Cafeína 06/06/2023
Um turbilhão sobre tragédia e resistência
Um livro complicadíssimo, sem dúvidas, mas, em parte, quem sabe, justamente por isso, um livro muitíssimo especial, para mim, acima de tudo, pelo poder aqui empregado pela escrita, afinal, muitos reduziram a trama disso meramente a simplicidade do declínio de uma família aristocrática do sul dos EUA no início do século, alí por volta dos anos 20, o que por si só já renderia uma história e tanto, ao meu ver, mas o carro chefe aqui mesmo é a maneira como essa história é contada.
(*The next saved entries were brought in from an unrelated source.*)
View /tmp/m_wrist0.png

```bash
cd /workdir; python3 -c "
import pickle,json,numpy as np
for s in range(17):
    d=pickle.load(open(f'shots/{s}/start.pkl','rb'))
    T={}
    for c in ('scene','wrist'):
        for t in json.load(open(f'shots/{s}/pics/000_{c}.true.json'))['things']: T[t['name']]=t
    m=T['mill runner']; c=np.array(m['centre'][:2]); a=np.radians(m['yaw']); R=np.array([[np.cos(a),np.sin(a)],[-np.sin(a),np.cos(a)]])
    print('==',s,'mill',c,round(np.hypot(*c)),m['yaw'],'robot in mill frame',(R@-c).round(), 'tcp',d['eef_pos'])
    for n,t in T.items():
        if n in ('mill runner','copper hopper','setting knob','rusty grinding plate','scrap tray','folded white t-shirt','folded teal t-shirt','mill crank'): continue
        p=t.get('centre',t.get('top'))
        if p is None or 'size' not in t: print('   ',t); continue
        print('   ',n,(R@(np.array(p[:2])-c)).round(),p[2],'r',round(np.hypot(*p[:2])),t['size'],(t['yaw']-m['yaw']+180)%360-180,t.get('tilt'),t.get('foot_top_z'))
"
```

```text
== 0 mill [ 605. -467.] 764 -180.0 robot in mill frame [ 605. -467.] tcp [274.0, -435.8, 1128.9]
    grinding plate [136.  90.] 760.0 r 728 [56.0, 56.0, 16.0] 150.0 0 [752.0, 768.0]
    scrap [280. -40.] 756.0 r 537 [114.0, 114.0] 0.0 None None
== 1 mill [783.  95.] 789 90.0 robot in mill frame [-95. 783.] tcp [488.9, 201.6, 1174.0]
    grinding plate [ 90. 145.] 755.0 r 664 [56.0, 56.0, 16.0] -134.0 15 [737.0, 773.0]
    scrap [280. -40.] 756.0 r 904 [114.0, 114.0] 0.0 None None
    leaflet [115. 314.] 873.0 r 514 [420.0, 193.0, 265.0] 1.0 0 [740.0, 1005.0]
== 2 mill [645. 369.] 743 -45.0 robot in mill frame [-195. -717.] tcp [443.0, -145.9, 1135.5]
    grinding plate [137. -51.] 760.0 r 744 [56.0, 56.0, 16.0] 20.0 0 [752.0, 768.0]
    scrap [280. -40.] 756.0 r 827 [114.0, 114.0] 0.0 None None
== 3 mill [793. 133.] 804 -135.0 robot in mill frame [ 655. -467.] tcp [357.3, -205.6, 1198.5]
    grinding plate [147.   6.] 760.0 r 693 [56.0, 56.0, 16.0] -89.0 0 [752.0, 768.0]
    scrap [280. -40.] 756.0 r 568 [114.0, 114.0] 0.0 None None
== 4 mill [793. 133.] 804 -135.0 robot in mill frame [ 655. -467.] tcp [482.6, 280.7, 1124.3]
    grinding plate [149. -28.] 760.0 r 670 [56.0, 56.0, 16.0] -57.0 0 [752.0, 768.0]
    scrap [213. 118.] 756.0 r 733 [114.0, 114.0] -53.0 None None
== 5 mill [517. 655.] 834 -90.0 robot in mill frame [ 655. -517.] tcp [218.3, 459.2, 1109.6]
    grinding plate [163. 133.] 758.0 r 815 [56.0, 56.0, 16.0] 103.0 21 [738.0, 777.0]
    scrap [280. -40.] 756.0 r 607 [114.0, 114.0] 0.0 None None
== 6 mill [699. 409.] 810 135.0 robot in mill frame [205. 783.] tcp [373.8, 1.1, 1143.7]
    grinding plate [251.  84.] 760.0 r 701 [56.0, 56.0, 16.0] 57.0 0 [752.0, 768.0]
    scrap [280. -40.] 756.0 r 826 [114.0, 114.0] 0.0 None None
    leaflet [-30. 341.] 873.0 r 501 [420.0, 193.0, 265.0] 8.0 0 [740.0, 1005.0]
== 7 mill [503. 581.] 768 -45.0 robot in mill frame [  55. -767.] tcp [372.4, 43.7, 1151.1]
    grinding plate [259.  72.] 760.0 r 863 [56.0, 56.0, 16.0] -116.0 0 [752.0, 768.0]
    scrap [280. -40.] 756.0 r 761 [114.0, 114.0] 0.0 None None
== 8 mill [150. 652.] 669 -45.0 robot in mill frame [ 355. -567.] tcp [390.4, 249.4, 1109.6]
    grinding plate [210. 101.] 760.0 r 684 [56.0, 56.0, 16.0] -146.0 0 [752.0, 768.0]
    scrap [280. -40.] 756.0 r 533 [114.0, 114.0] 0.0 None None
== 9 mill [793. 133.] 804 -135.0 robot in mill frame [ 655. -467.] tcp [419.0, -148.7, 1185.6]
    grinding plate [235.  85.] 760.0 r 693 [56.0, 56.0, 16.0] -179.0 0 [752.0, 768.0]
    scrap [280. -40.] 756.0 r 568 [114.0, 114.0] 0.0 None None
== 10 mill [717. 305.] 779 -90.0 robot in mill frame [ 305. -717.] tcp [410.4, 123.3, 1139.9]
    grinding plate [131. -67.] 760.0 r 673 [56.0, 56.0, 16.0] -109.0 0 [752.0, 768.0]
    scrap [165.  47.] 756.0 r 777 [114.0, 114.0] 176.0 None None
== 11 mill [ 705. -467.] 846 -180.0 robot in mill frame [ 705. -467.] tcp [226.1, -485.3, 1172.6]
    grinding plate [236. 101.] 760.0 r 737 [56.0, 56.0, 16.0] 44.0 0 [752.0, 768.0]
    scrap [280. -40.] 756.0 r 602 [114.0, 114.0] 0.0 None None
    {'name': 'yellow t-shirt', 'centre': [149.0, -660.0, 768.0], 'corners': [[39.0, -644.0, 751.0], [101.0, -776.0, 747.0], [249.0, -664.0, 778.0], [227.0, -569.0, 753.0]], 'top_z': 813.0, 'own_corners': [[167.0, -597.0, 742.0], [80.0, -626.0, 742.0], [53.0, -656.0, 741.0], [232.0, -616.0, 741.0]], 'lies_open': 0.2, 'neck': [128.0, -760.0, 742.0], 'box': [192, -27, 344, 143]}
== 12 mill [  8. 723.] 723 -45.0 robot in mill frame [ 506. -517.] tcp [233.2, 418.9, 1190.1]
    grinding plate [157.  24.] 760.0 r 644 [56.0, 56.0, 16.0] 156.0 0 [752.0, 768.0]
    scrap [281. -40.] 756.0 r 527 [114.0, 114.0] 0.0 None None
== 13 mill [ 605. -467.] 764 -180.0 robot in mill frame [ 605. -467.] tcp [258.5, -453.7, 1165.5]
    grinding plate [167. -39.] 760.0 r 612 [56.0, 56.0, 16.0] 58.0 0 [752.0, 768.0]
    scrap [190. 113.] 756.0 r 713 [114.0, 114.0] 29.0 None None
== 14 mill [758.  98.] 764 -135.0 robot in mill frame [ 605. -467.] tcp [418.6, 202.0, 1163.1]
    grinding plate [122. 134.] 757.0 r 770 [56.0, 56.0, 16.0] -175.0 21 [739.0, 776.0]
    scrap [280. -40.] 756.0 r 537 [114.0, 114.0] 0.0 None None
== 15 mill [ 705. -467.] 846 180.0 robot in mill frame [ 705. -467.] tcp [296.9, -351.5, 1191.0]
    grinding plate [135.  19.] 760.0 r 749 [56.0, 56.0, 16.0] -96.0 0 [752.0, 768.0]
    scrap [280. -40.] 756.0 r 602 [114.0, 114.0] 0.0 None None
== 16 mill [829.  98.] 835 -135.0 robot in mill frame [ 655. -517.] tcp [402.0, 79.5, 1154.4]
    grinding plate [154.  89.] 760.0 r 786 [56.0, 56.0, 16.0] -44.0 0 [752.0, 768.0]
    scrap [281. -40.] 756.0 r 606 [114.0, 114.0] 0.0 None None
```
Começando de uma vez justamente pelo fator que implica a grande dificuldade em lê-lo, a escolha de deixar mais de metade da história nas mãos de um neurodivergente e outro no mínimo perturbado, o que tornou essa parte quase que ininteligível, pela maneira como o tempo flui sem aviso, as vezes mais de uma vez no mesmo parágrafo, sem contar nos fluxos de consciência, dos quais se abusa até a exaustão. O que há por trás dessa leitura maçante, ao menos o que eu encontrei, foi uma das mais expressivas representações das angústias humanas. Afinal, angústia por quê? O Falkner parece interessado em representar de todas as formas a tragédias inerentes às nossas vidas, quer seja pela marcha incessante do tempo, esmagando qualquer tentativa que atribuir significado às coisa, bem como pelo vazio de propósito no qual nos afundamos incansavelmente; isso tudo enquanto somos bombardeados incessantemente pela inevitabilidade das mudanças, de uma sociedade que escraviza a um estrato, de uma família decadente se agarrando a desesperada a uma sombra do que já foi, ou de valores inflexíveis, que o asfixia. É quase como se tudo na história girasse em torno da ideia de declínio, desde a inteligibilidade do texto, por assim dizer, indo do turbilhão do mais caótico turbilhão de sensações e pensamentos a um texto mais limpo partido de uma terceira pessoa, mas onde mais se percebe essa natureza decadente, facilmente, é na história dessa família. Eu não tenho propriedade para ver a relação histórica, mas mais do que um paralelo para qualquer uma das poderosas ex-escravocratas do sul, o declínio e queda dos Compson é uma representação de todo um estilo de vida, de um conjunto de ideias, já moribundos no início do século e que se vai tardiamente.
Depois de toda essa tragédia e sofrimento, o som e a fúria é uma história sobre esperança, mais precisamente sobre encontrar uma esperança no caos. Eu resumiria tudo às últimas palavras do autor; depois do fim da família protagonista, temos um breve relato sobre os seus servos, e então, o autor se vira a eles e declara ?eles resistem?.